Eriberto Leão: É única. É o maior teatro a céu aberto do mundo, com uma das maiores histórias de todos os tempos, um misto de espetáculo com peregrinação religiosa. Eles construíram uma réplica de Jerusalém, os cenários todos são em tamanhos verdadeiros e a encenação reúne 12 mil pessoas. É uma coisa grandiosa. Diria que é um lugar muito mágico. Tudo ali é muito forte. Todos que participam voltam diferentes mesmo, é uma experiência que um ator não pode, se for convidado, recusar. Tem que viver isso. Fiquei quase um mês lá. Foi bom para a imersão, as pessoas te vêem como Jesus o tempo todo, você é um ator conhecido, mas ao mesmo tempo está barbudo e cabeludo e fica com aquele magnetismo que Cristo devia ter... O interessante em atuar é que o ator não trabalha só no período em que está estudando, encenando ou gravando, ele trabalha o tempo inteiro através da observação, porque a gente lida com construção de almas, de pessoas, a nossa matéria-prima é o ser humano.

Sua carreira tem personagens mais densos. Você prefere estes papéis ou eles acabam vindo naturalmente?

Eriberto Leão: Até agora, eu não tive nenhum personagem que não me inspirasse até uma certa profundidade. Não existe papel superficial. Se um personagem é superficial, você pode trabalhar essa superficialidade de uma forma profunda. Existem pessoas que são superficiais e nem por isso elas deixam de ter uma carga psicológica. Eu até hoje só tive a honra - eu nem chamo de sorte, mas de honra mesmo - de fazer obras como as do Benedito Ruy Barbosa, que é um autor que trabalha com uma profundidade incrível a alma do personagem. E agora vou ter a oportunidadede de fazer uma novela de Gilberto Braga. Eles são dois dos maiores mestres da nossa teledramaturgia. São clássicos e inesquecíveis.

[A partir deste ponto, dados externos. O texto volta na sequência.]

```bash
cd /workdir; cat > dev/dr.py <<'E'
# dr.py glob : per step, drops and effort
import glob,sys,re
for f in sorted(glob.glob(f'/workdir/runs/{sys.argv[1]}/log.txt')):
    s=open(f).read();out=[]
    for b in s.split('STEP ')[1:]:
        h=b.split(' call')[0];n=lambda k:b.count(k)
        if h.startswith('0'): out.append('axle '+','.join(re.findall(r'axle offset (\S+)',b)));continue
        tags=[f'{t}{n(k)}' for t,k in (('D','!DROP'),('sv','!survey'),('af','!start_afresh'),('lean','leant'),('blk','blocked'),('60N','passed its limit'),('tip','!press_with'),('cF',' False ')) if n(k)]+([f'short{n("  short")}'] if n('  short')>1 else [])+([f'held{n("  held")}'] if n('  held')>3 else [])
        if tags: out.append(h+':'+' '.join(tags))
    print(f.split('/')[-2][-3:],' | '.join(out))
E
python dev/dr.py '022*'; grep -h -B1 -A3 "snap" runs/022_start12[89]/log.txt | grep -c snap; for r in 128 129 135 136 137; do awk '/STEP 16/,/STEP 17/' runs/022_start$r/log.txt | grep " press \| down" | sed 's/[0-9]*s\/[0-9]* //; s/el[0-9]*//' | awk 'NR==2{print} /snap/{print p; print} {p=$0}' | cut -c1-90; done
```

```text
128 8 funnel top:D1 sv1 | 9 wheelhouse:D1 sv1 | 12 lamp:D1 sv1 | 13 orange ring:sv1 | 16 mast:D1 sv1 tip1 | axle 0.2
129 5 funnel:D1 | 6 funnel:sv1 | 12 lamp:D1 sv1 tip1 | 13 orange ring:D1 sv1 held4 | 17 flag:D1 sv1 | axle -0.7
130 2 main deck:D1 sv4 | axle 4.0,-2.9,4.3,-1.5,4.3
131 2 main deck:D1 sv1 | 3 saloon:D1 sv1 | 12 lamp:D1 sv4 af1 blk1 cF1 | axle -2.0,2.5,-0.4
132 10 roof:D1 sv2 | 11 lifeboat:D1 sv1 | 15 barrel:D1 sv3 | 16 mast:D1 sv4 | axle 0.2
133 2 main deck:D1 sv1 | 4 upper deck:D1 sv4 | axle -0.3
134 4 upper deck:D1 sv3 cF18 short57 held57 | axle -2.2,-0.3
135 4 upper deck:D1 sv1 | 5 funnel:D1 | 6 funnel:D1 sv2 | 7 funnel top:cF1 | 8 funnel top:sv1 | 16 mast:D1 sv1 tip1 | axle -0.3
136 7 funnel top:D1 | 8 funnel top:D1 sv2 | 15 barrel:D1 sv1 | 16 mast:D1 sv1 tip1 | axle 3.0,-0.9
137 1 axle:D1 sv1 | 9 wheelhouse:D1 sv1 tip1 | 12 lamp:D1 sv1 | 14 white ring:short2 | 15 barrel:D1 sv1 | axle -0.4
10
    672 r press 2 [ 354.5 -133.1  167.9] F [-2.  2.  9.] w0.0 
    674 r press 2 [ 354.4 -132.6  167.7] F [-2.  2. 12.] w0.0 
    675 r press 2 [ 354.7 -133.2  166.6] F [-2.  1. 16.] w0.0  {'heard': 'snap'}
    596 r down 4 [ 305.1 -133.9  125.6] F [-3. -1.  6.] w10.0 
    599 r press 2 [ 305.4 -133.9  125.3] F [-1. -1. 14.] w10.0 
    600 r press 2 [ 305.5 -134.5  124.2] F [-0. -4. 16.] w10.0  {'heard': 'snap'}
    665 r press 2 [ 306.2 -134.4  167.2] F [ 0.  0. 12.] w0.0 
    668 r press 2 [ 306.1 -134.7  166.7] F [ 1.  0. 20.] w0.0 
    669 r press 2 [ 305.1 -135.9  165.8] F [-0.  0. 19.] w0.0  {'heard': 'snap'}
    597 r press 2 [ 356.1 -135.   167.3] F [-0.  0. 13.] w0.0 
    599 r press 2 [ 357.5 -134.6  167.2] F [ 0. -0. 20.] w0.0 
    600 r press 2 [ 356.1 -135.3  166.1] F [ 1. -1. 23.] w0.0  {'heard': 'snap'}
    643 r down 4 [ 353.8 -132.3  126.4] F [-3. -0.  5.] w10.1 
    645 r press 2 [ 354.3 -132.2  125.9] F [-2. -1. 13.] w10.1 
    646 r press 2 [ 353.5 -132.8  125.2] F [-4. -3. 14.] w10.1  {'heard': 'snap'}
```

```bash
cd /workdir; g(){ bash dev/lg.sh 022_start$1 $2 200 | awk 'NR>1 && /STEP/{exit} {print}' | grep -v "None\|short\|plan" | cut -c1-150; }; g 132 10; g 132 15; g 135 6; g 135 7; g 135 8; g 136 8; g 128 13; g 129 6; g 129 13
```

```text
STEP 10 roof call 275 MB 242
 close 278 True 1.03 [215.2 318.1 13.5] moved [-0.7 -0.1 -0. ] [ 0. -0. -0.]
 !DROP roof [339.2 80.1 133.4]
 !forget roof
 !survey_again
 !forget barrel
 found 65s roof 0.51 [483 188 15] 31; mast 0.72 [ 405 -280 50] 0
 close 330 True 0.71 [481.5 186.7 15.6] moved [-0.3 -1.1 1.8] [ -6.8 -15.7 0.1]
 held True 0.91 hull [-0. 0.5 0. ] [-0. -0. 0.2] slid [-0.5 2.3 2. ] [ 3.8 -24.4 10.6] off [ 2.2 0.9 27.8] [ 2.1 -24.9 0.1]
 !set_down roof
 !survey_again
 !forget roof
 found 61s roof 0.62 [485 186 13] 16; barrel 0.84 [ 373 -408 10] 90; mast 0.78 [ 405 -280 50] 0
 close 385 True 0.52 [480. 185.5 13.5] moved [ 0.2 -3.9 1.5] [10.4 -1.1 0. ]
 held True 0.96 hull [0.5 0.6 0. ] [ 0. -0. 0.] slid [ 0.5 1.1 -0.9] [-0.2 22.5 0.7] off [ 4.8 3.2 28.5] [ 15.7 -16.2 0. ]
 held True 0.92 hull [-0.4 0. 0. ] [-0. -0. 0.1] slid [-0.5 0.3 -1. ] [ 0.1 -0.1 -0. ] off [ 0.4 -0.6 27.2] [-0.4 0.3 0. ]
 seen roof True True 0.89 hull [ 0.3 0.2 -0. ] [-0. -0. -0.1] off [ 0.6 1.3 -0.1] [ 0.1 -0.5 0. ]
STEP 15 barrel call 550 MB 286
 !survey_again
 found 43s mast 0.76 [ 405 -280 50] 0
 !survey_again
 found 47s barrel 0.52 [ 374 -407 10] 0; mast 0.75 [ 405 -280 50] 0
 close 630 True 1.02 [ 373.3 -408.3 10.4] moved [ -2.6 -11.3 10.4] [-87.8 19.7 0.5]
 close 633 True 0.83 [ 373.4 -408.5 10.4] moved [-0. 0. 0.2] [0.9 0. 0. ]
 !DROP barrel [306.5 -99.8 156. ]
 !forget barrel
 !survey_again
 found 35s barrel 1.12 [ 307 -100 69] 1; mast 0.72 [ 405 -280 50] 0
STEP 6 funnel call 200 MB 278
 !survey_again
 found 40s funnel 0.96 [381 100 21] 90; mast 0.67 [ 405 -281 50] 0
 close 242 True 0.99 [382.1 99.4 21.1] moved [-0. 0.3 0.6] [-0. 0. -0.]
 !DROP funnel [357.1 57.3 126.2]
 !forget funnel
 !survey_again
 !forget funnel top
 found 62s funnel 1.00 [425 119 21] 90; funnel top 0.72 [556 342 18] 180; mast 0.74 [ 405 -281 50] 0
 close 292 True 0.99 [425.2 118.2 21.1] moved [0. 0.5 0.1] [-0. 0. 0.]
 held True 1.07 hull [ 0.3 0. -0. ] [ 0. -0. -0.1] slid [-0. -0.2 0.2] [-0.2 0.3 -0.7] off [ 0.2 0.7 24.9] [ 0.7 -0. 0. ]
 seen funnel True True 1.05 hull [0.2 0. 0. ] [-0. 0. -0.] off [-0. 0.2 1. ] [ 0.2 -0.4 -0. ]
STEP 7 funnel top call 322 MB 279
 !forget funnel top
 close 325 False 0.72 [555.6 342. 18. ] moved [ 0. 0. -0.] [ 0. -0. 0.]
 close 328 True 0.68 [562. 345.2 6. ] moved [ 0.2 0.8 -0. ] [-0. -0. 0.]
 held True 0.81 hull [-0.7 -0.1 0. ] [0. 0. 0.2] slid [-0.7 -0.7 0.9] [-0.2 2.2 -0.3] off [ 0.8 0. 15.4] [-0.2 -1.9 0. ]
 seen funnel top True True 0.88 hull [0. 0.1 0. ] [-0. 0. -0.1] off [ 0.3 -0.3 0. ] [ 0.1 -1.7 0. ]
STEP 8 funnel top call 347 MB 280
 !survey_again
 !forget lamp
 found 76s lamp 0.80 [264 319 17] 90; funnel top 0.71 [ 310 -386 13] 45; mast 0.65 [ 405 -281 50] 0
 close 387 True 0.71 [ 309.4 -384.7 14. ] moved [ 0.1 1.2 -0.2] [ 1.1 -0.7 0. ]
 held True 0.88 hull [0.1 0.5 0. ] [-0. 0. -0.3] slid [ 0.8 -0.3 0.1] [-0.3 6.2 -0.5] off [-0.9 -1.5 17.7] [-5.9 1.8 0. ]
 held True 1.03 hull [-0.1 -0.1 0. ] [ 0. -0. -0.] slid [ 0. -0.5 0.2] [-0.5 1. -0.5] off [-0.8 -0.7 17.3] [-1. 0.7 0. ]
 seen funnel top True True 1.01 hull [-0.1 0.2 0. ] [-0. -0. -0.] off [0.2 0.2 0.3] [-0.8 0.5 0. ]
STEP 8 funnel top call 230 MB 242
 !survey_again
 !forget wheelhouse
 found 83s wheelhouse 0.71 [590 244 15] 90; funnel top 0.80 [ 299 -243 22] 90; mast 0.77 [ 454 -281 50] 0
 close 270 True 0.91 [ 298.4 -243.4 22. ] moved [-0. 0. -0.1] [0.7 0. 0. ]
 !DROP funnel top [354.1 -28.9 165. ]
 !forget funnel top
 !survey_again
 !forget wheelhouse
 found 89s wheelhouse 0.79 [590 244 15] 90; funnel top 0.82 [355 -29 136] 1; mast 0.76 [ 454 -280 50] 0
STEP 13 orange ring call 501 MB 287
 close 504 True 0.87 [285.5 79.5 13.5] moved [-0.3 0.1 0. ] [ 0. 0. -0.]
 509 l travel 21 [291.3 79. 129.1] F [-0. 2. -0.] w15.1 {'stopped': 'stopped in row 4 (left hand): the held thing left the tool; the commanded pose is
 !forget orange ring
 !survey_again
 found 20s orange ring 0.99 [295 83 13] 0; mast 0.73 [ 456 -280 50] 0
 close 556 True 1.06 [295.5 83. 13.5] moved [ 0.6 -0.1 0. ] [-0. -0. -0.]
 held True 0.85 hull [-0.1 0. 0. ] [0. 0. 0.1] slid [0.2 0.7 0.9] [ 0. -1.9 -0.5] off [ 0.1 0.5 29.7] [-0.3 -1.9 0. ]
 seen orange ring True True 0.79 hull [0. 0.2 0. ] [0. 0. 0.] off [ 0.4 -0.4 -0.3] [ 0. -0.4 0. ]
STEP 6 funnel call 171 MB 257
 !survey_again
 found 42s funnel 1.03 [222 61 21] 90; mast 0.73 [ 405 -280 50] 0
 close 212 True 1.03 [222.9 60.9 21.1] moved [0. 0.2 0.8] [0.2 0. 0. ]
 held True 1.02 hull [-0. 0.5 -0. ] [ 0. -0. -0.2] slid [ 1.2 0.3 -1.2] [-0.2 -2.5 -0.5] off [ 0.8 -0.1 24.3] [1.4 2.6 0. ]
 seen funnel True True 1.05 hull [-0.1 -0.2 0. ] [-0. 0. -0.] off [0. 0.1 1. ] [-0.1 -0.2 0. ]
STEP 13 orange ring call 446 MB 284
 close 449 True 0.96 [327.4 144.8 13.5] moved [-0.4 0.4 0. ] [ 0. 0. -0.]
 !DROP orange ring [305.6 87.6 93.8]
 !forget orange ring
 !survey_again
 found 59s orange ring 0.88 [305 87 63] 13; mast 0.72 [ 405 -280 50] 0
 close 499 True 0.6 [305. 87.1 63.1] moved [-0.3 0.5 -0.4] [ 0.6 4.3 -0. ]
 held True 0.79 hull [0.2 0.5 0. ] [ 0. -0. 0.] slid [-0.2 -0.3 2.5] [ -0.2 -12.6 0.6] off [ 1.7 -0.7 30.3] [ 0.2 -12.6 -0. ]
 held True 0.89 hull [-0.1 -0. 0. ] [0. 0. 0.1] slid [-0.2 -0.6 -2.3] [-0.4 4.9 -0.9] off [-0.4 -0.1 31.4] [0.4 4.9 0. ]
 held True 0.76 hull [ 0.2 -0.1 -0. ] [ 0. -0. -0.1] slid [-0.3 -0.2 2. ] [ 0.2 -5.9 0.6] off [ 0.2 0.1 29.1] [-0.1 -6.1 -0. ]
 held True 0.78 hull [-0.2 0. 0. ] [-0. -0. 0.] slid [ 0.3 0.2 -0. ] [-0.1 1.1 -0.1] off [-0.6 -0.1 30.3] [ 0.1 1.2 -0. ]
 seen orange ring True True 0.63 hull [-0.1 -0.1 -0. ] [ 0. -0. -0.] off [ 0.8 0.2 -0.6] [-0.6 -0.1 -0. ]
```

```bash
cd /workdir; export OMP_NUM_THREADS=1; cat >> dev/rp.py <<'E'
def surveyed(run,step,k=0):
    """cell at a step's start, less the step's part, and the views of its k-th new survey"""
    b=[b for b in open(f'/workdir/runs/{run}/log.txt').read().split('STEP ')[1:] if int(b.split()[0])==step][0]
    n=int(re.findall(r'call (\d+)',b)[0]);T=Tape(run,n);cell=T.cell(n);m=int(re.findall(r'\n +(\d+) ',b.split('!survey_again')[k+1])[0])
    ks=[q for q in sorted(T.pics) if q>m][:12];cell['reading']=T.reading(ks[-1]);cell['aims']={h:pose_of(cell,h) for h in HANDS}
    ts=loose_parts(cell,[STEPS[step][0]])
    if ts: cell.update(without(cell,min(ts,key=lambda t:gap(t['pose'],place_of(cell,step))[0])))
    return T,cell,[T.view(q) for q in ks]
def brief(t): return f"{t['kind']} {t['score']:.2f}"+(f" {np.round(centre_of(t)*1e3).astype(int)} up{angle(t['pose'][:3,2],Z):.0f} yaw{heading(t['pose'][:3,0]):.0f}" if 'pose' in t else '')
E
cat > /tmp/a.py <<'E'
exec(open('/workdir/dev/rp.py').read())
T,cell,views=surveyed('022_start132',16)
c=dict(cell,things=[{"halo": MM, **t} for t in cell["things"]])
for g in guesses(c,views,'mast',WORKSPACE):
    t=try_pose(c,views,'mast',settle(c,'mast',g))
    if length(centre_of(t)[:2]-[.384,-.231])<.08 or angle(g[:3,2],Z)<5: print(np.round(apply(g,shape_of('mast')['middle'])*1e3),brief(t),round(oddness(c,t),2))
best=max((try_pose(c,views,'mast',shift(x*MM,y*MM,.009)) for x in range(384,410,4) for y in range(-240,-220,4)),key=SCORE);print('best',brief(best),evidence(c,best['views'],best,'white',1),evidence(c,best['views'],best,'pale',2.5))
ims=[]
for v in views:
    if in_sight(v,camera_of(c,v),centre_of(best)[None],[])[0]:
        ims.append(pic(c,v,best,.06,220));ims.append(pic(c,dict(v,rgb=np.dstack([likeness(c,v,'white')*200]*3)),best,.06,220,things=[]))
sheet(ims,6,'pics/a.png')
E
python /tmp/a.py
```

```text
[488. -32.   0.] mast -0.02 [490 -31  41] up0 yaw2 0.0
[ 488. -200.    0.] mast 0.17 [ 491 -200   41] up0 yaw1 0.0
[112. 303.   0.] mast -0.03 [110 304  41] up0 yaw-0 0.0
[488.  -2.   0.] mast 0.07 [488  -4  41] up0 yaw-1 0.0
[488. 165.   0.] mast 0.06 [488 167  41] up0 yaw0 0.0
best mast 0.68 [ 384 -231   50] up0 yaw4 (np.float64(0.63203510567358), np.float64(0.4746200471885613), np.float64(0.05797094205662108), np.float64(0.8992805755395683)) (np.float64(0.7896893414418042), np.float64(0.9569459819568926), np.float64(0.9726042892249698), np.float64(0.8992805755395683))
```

Você leva seus personagens para casa?

Eriberto Leão: Cada personagem traz um aprendizado. Não tem como construir um personagem com coisas fora de você ou então não é verdadeiro. Com cada personagem você empresta algo e ao mesmo tempo ganha um grande aprendizado. Nesse sentido, eu levo para casa as coisas boas, assimilo e tento aprender e botar na minha vida. E o aspecto que não é tão bacana, eu tento ter aprendido com a lição que meu personagem teve. Mas não é que eu me confunda com o personagem. Aprendo com ele e aí eu me transformo novamente a cada um deles.

"É interessante como a gente ama o Darth Vader. Na verdade, o herói ideal deveria ser uma mistura de Luke com Han Solo."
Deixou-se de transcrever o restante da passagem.